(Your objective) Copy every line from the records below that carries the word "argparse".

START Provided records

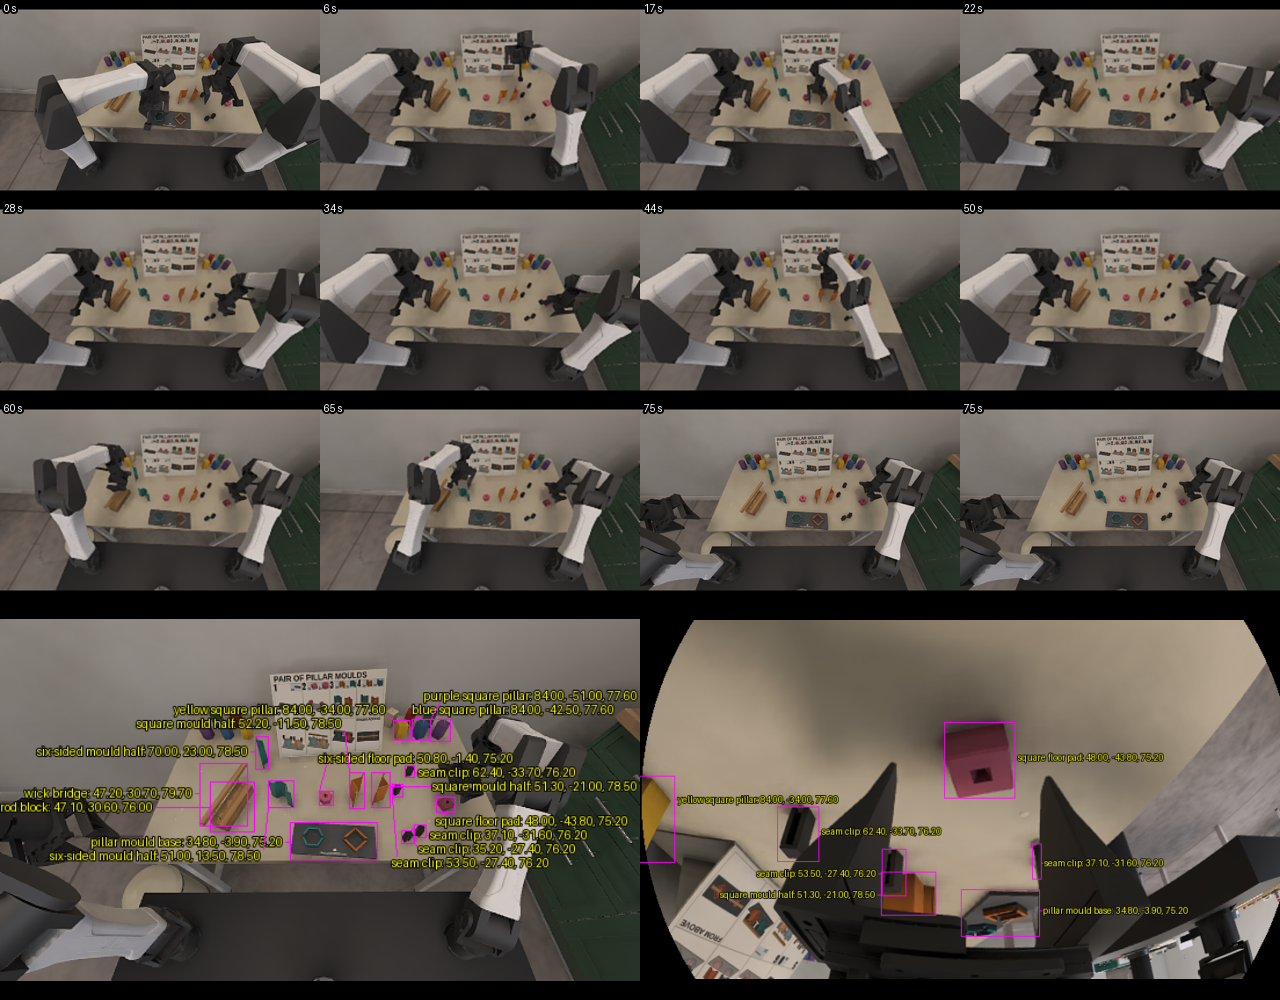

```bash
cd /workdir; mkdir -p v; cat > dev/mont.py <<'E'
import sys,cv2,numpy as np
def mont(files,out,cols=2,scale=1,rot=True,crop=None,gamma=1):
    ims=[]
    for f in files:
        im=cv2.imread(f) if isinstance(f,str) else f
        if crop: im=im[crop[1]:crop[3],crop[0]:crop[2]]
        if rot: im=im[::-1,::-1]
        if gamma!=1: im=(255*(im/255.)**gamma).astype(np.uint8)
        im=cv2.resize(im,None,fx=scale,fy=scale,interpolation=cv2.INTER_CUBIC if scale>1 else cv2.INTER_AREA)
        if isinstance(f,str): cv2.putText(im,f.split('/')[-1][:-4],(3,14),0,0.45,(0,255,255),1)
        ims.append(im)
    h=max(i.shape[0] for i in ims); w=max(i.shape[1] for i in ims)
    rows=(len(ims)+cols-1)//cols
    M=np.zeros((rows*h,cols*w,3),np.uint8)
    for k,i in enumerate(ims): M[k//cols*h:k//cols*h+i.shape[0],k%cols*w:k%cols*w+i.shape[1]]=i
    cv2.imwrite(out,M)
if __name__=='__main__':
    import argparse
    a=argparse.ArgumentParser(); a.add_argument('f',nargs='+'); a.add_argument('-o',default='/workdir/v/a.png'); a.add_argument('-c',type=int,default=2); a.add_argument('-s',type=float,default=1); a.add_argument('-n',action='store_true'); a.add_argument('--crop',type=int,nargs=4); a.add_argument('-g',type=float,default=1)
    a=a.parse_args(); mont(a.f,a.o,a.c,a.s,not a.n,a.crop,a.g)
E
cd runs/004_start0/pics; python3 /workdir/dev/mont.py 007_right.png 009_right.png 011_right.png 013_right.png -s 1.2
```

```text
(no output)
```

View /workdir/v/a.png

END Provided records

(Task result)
    import argparse
    a=argparse.ArgumentParser(); a.add_argument('f',nargs='+'); a.add_argument('-o',default='/workdir/v/a.png'); a.add_argument('-c',type=int,default=2); a.add_argument('-s',type=float,default=1); a.add_argument('-n',action='store_true'); a.add_argument('--crop',type=int,nargs=4); a.add_argument('-g',type=float,default=1)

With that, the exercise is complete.